Après une brève période d’effroi provoqué par la brusque indignation d’une partie de la société russe – scandalisée par le cynisme du tandem, par la fraude massive aux législatives de décembre, par l’absence de l’Etat de droit, etc. – le pouvoir poutinien a contre-attaqué. En février 2012, le Gazprom, le propriétaire majoritaire de la seule radio d’opposition, « Echo de Moscou », exigea l’élection d’un nouveau conseil d’administrateurs qui pourrait éventuellement licencier le rédacteur en chef de cette station, l’intrépide Alexei Vénédiktov ; le seul journal d’opposition, « Novaïa Gazeta », a de graves difficultés financières, car la banque de son mécène, l’oligarque Alexandre Lebedev, vient de subir un contrôle fiscal très musclé. Idem, pour la seule petite chaîne de télévision indépendante, sur Internet, « Dojd ».
Scénario identique au deuxième mandat Eltsine
Et pendant que les rares médias d’opposition combattaient pour leur survie, la propagande officielle relayée par la majorité écrasante des médias faisait le bourrage du crâne au Russe ordinaire. En plus de « cadeaux » sous forme d’augmentation de salaires aux médecins, aux instituteurs et surtout aux militaires, le message martelé sans relâche était d’une simplicité enfantine : Poutine égal la Patrie, sans Poutine, pas de Russie. Ce qui attend les Russes sans Poutine, c’est le séparatisme des provinces, la grande guerre dans le Caucase, la perte des acquis sociaux, bref, la débâcle et le chaos.

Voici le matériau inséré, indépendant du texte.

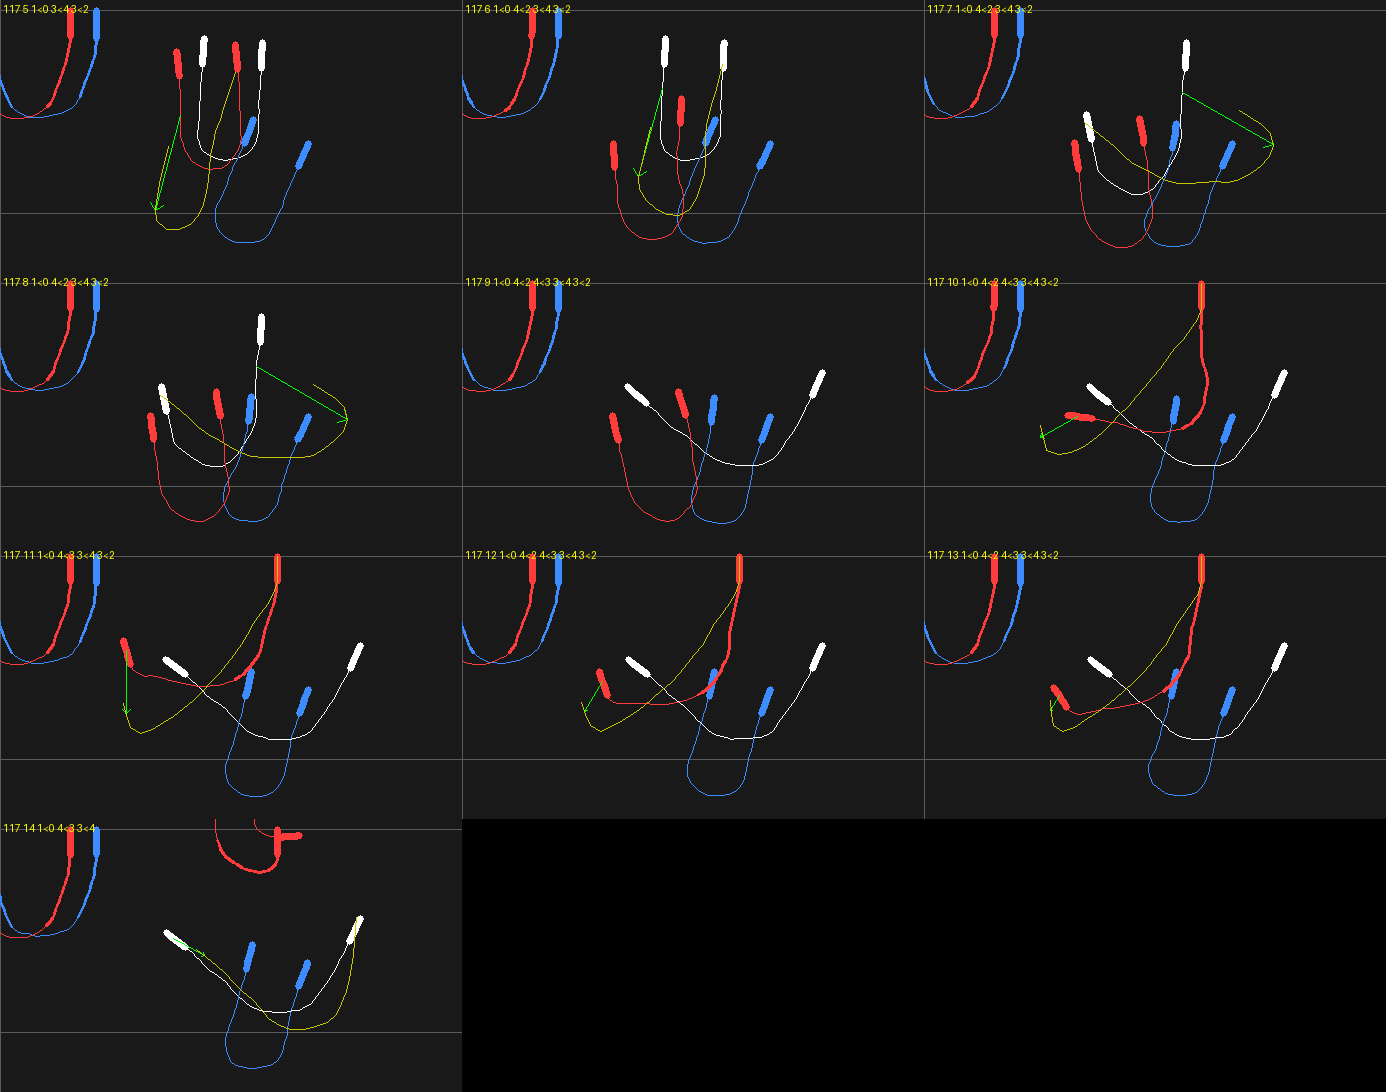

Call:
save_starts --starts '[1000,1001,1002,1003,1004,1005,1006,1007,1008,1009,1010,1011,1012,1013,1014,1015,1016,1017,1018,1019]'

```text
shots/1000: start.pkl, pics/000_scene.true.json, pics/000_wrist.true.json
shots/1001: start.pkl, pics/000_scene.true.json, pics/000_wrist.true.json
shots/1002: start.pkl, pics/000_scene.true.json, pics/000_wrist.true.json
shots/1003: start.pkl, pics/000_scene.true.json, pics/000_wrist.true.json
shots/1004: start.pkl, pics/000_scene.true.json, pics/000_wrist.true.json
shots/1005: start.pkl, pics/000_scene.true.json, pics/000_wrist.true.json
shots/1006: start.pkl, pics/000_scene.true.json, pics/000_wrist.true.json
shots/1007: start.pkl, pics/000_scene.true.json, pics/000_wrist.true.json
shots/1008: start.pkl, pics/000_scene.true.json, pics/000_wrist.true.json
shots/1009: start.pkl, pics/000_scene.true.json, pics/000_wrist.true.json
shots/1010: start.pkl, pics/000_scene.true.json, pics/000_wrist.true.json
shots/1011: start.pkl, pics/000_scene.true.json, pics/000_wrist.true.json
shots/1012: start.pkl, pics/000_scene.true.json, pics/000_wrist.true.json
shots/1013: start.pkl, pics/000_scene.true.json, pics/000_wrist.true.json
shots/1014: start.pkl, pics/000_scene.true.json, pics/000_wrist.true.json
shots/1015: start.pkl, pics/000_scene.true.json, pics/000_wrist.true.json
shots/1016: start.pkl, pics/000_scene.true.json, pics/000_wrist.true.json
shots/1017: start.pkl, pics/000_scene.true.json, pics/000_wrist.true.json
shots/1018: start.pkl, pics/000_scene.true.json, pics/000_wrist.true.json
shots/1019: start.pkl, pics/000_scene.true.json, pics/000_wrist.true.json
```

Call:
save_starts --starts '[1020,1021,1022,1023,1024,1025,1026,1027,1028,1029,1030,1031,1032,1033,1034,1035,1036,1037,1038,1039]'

C’est exactement le même scénario que celui joué par les « technologues politiques » du Kremlin en 1996, lors de la campagne présidentielle de Boris Eltsine pour son deuxième mandat. A l’époque, Guennadi Ziouganov, le leader communiste, était très populaire, alors que la popularité d’Eltsine était proche du zéro à quelques mois des élections. Et la campagne fut construite sur la peur : le retour des communistes signifierait un nouveau Goulag. Pendant cette brève période, différentes chaînes de télévision montraient sans relâche les horreurs du Goulag et la famine artificielle en Ukraine orchestrée par Staline. Peu importait que les communistes actuels n’avaient rien à voir avec des crimes staliniens. Peu importe aussi que la Russie sans Poutine ne serait probablement pas allée plus mal que sous Poutine, mais plutôt mieux, si sa législation était réformée, si son parlement pouvait être librement élu, si sa justice devenait indépendante, si la corruption était énergiquement éradiquée, et j’en passe.
Mais l’histoire, on le sait bien, ne connaît pas de conditionnel. C’est le résultat qui compte. En 1996, c’était Eltsine, malade et ivrogne, qui gagna, en précipitant ainsi la dégradation de la Russie et en amenant au pouvoir l’ancien espion soviétique. En 2012, c’est Poutine qui revient officiellement aux commandes, au grand dam de la partie dynamique de la société. Elle aussi a pleuré aujourd’hui, mais ce n’étaient pas les larmes de la joie.